I agree _______________________________
S.T. Bale J.
Released: 20250214
CITATION: New Sunlight Inc. v. Ontario (Minister of Infrastructure), 2025 ONSC 638
DIVISIONAL COURT FILE NO.: 511/24
DATE: 20250214
ONTARIO
SUPERIOR COURT OF JUSTICE
DIVISIONAL COURT
Sachs, Backhouse. S.T. Bale JJ.
BETWEEN:
NEW SUNLIGHT INC.
Applicant
– and –
HIS MAJESTY THE KING IN RIGHT OF ONTARIO AS REPRESENTED BY THE MINISTER OF INFRASTRUCTURE
Respondent
REASONS FOR decision
BACKHOUSE J.
Released: 20250214
[^1]: Bisallon v. City of Montreal, 1918 70 (SCC), [1918] 58 SCR 24 pp28-29; McQueen v. Canada, 1886 83 (SCC), [1886] 16 SCR 1 at p.40.
[^2]: Auer at para. 3.
[^3]: Auer at para. 4.
[^4]: Auer at para. 54.
[^5]: Auer at paras. 60-65.
[^6]: Roncarelli v. Duplessis, 1959 50 (SCC), [1959] SCR 121, 16 DLR (2d) 689.
[^7]: Paudash Shores Cottagers Association v. Ontario (Ministry of Natural Resources), 2012 ONSC 2839 (Div. Ct.).
[^8]: Toronto Area Transit Operating Authority v. Dell Holdings, 1997 400 (SCC), [1997] 1 S.C.R. 32 at para. 20.
[^9]: Mancini, Mark P. "One Rule to Rule Them All: Subordinate Legislation and the Law of Judicial Review" (2024), 55 Ottawa L. Rev. 245.
[^10]: Roncarelli v. Duplessis, 1959 50 (SCC), [1959] S.C.R. 121 (S.C.C.).
[^11]: Paudash Shores Cottagers Association of Ontario (Ministry of Natural Resources), 2012 ONSC 2839 (Div Ct.).
[^12]: Transalta Generation Partnership v. Regina, 2021 ABQB 37 at para.71, citing Katz Group Inc. v. Ontario, 2013 SCC 64 at para.47.
[^13]: Auer at para. 3.
[^14]: Auer at para.57-59.
[^15]: Wise Elephant Family Health Team v Ontario, 2021 ONSC 3350 at para 82-83.
[^16]: Wise Elephant Family Health Team v Ontario, 2021 ONSC 3350 at para 84 (Div Ct); Hardick v College of Chiropractors of Ontario, 2023 ONSC 1479 at para 37 (Div Ct); Weisdorf v Toronto, 2020 ONCA 401 at para 12.
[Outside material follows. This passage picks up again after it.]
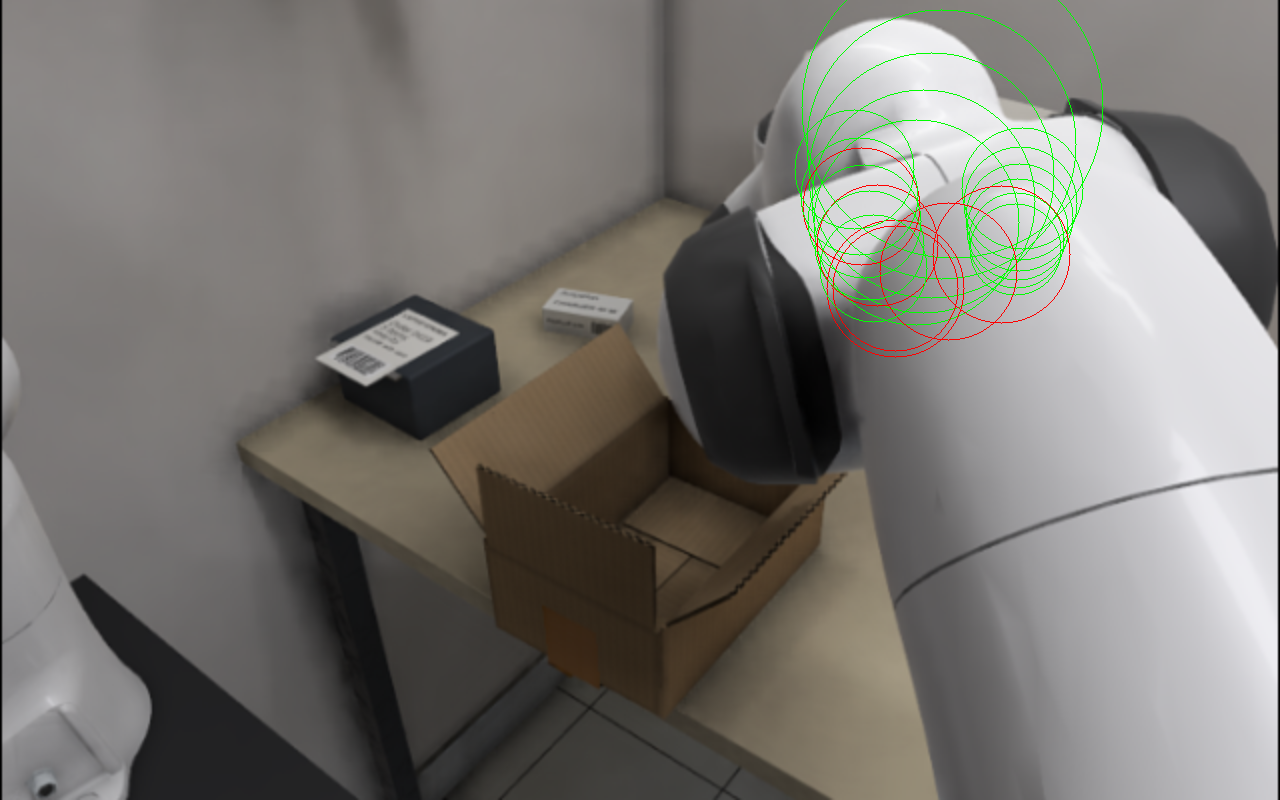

[^17]: Wise Elephant, supra, at para.84.
[^18]: Odhavji Estate v Woodhouse, 2003 SCC 69 at para 28, cited in Trillium Wind Corporation v Ontario, 2013 ONCA 683 at para 53-54.
[^19]: MIA, s.10(2).
[^20]: Auer, supra, at para.50, quoting Katz Group, at para.25.
[^22]: Auer at para.51, quoting Vavilov at para.101.